HANNOVER - Am Tag nach der Kabinettsumbildung gab es in der CDU-Fraktion Blumen, aber auch deutliche Worte und traurige Gesichter. Die vier von Ministerpräsident Christian Wulff gefeuerten Minister wurden mit lange anhaltendem Applaus empfangen. Bei den Nachfolgern, die Wulff am Nachmittag präsentierte, war der Beifall eher höflich – mit Ausnahme des neuen Kultusministers Bernd Althusmann, der lange zur Fraktion gehörte.
Der geschasste Wissenschaftsminister Lutz Stratmann (Oldenburg) ließ sich die Enttäuschung nicht anmerken. Als er den Saal betrat, wurde Stratmann sofort von den Abgeordneten aus dem Oldenburger Land umringt: Schulterklopfen, freundliche Worte, Umarmungen. Die ebenfalls scheidende Sozialministerin Mechthild Ross-Luttmann hatte da schon mehr Mühe, gute Miene zum bösen Spiel zu machen. Und selbst Innenminister Uwe Schünemann wirkte nicht gerade fröhlich. Dass Wulff ihm die Zuständigkeit für Integration weggenommen hat, wird allgemein als Gelbe Karte gewertet. Der Ministerpräsident hatte bereits am Montag deutlich gemacht, dass er in anderen Bereichen von Schünemann Ergebnisse erwartet.

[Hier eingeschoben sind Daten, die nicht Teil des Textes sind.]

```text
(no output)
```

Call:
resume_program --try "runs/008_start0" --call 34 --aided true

Zur aufgekratzten Stimmung vor der Fraktionssitzung gehörte bei einigen Abgeordneten auch leises Grummeln über die Kabinettsumbildung. Gute Arbeit zähle offenbar weniger als ein Migrationshintergrund, meckerte ein CDU-Politiker hinter vorgehaltener Hand über die Berufung der Deutsch-Türkin Aygül Özkan zur neuen Sozialministerin, die ständig von türkischen Medienvertretern umringt war. „Ein oder zwei werden sicher einen mitkriegen“, meinte ein anderer Abgeordneter zur anstehenden Wahl des Fraktionsvorstands.
Am Ende war es ausgerechnet Fraktionschef David McAllister, der einen mitbekam – mit elf Gegenstimmen und nur 83,6 Prozent. Falls irgendjemand mit den Entscheidungen des Ministerpräsidenten nicht einverstanden gewesen sei, habe er das „einstecken“ müssen, klagte der Fraktionschef lächelnd. McAllister sei „abgestraft“ worden, spottete die SPD.
Parlamentsgeschäftsführer Björn Thümler (Berne) wurde dagegen mit 92,7 Prozent souverän im Amt bestätigt. Auch die drei Arbeitskreissprecher aus dem Nordwesten behalten ihre Posten: Uwe Biester (Wilhelmshaven) bleibt zuständig für Recht, Jens Nacke (Wiefelstede) für Wissenschaft und Clemens Große Macke (Addrup) für Landwirtschaft.
Bei der neuen Landwirtschaftsministerin Astrid Grotelüschen (Ahlhorn) gehen die Meinungen in der Fraktion auseinander. Einige halten sie für parlamentarisch zu unerfahren. Sie werde keinen leichten Stand haben gegen die Männer, die ihren Job wollten, hieß es.